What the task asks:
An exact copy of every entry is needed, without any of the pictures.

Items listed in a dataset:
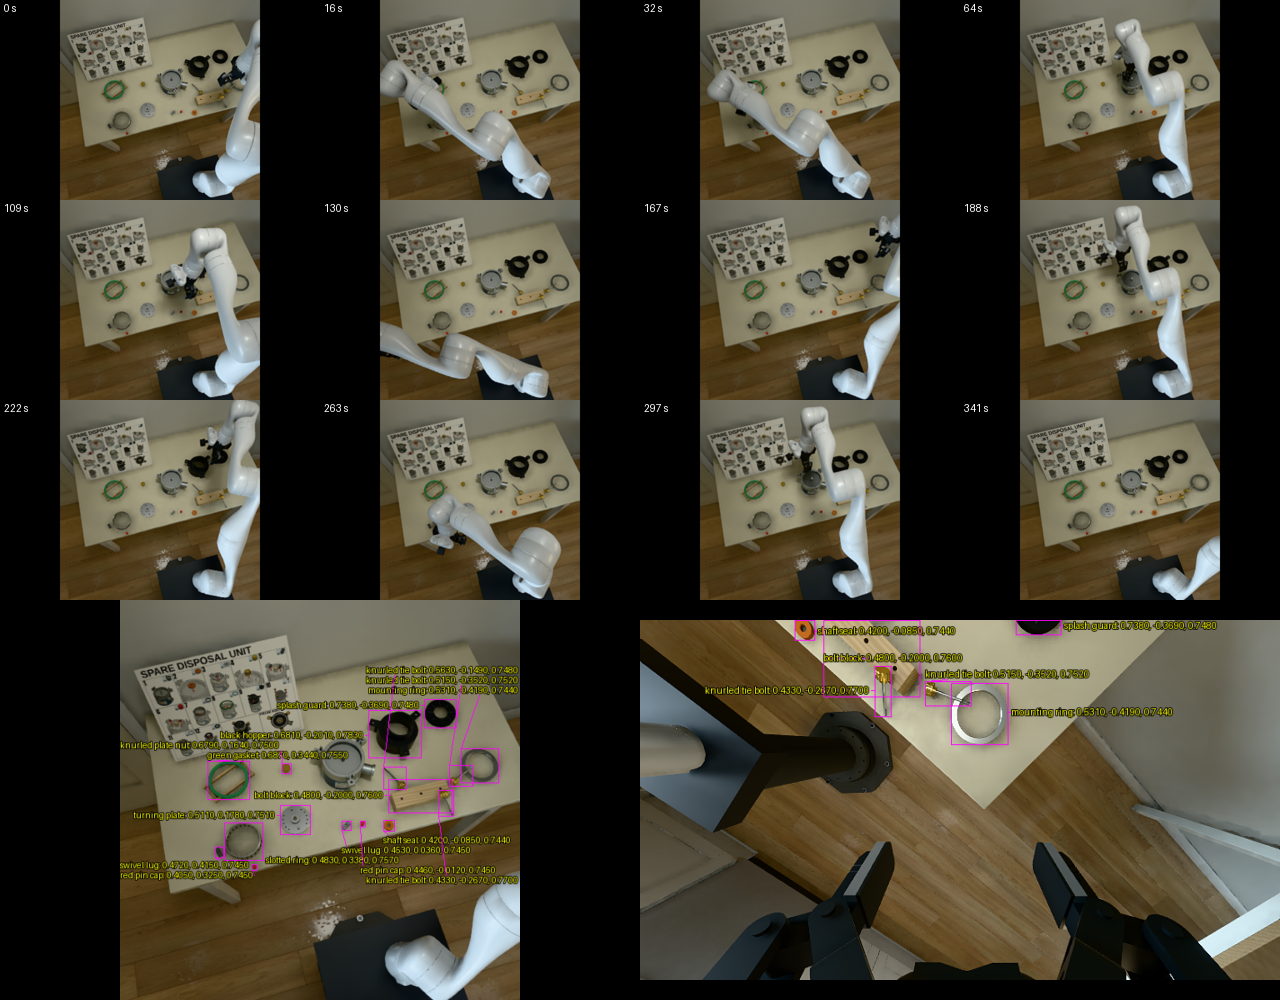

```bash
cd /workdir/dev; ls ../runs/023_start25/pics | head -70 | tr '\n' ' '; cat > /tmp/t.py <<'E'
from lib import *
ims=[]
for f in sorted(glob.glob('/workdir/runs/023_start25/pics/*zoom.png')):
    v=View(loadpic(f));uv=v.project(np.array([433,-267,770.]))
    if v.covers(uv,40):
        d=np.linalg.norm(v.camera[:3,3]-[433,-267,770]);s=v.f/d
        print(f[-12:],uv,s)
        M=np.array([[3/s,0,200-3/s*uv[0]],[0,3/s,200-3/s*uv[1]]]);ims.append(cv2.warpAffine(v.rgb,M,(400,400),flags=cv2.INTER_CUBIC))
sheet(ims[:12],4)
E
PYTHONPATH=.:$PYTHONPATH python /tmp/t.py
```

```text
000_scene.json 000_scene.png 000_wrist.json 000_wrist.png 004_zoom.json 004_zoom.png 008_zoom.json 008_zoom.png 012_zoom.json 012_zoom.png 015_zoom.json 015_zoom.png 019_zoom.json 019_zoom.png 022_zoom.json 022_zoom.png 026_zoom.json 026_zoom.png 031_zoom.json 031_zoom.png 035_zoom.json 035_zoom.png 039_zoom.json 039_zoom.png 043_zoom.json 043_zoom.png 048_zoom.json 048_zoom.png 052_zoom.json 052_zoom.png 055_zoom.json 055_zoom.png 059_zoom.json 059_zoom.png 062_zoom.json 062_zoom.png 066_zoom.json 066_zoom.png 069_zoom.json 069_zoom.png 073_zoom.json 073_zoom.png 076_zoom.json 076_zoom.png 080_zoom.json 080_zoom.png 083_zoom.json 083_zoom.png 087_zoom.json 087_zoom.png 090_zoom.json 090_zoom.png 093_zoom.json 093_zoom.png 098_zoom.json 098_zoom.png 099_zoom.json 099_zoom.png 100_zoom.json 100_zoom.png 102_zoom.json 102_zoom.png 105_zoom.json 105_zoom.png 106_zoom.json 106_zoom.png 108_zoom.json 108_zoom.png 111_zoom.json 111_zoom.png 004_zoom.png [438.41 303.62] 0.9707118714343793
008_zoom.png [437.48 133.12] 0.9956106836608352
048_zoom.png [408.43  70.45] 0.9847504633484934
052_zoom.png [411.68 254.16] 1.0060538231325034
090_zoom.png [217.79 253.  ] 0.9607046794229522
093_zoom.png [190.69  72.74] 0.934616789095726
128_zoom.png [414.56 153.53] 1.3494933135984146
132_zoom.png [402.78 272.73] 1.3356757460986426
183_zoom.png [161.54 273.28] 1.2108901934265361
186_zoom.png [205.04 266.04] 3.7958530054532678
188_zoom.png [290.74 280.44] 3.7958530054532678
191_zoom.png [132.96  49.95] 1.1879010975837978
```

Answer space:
```bash
cd /workdir/dev; ls ../runs/023_start25/pics | head -70 | tr '\n' ' '; cat > /tmp/t.py <<'E'
from lib import *
ims=[]
for f in sorted(glob.glob('/workdir/runs/023_start25/pics/*zoom.png')):
    v=View(loadpic(f));uv=v.project(np.array([433,-267,770.]))
    if v.covers(uv,40):
        d=np.linalg.norm(v.camera[:3,3]-[433,-267,770]);s=v.f/d
        print(f[-12:],uv,s)
        M=np.array([[3/s,0,200-3/s*uv[0]],[0,3/s,200-3/s*uv[1]]]);ims.append(cv2.warpAffine(v.rgb,M,(400,400),flags=cv2.INTER_CUBIC))
sheet(ims[:12],4)
E
PYTHONPATH=.:$PYTHONPATH python /tmp/t.py
```

```text
000_scene.json 000_scene.png 000_wrist.json 000_wrist.png 004_zoom.json 004_zoom.png 008_zoom.json 008_zoom.png 012_zoom.json 012_zoom.png 015_zoom.json 015_zoom.png 019_zoom.json 019_zoom.png 022_zoom.json 022_zoom.png 026_zoom.json 026_zoom.png 031_zoom.json 031_zoom.png 035_zoom.json 035_zoom.png 039_zoom.json 039_zoom.png 043_zoom.json 043_zoom.png 048_zoom.json 048_zoom.png 052_zoom.json 052_zoom.png 055_zoom.json 055_zoom.png 059_zoom.json 059_zoom.png 062_zoom.json 062_zoom.png 066_zoom.json 066_zoom.png 069_zoom.json 069_zoom.png 073_zoom.json 073_zoom.png 076_zoom.json 076_zoom.png 080_zoom.json 080_zoom.png 083_zoom.json 083_zoom.png 087_zoom.json 087_zoom.png 090_zoom.json 090_zoom.png 093_zoom.json 093_zoom.png 098_zoom.json 098_zoom.png 099_zoom.json 099_zoom.png 100_zoom.json 100_zoom.png 102_zoom.json 102_zoom.png 105_zoom.json 105_zoom.png 106_zoom.json 106_zoom.png 108_zoom.json 108_zoom.png 111_zoom.json 111_zoom.png 004_zoom.png [438.41 303.62] 0.9707118714343793
008_zoom.png [437.48 133.12] 0.9956106836608352
048_zoom.png [408.43  70.45] 0.9847504633484934
052_zoom.png [411.68 254.16] 1.0060538231325034
090_zoom.png [217.79 253.  ] 0.9607046794229522
093_zoom.png [190.69  72.74] 0.934616789095726
128_zoom.png [414.56 153.53] 1.3494933135984146
132_zoom.png [402.78 272.73] 1.3356757460986426
183_zoom.png [161.54 273.28] 1.2108901934265361
186_zoom.png [205.04 266.04] 3.7958530054532678
188_zoom.png [290.74 280.44] 3.7958530054532678
191_zoom.png [132.96  49.95] 1.1879010975837978
```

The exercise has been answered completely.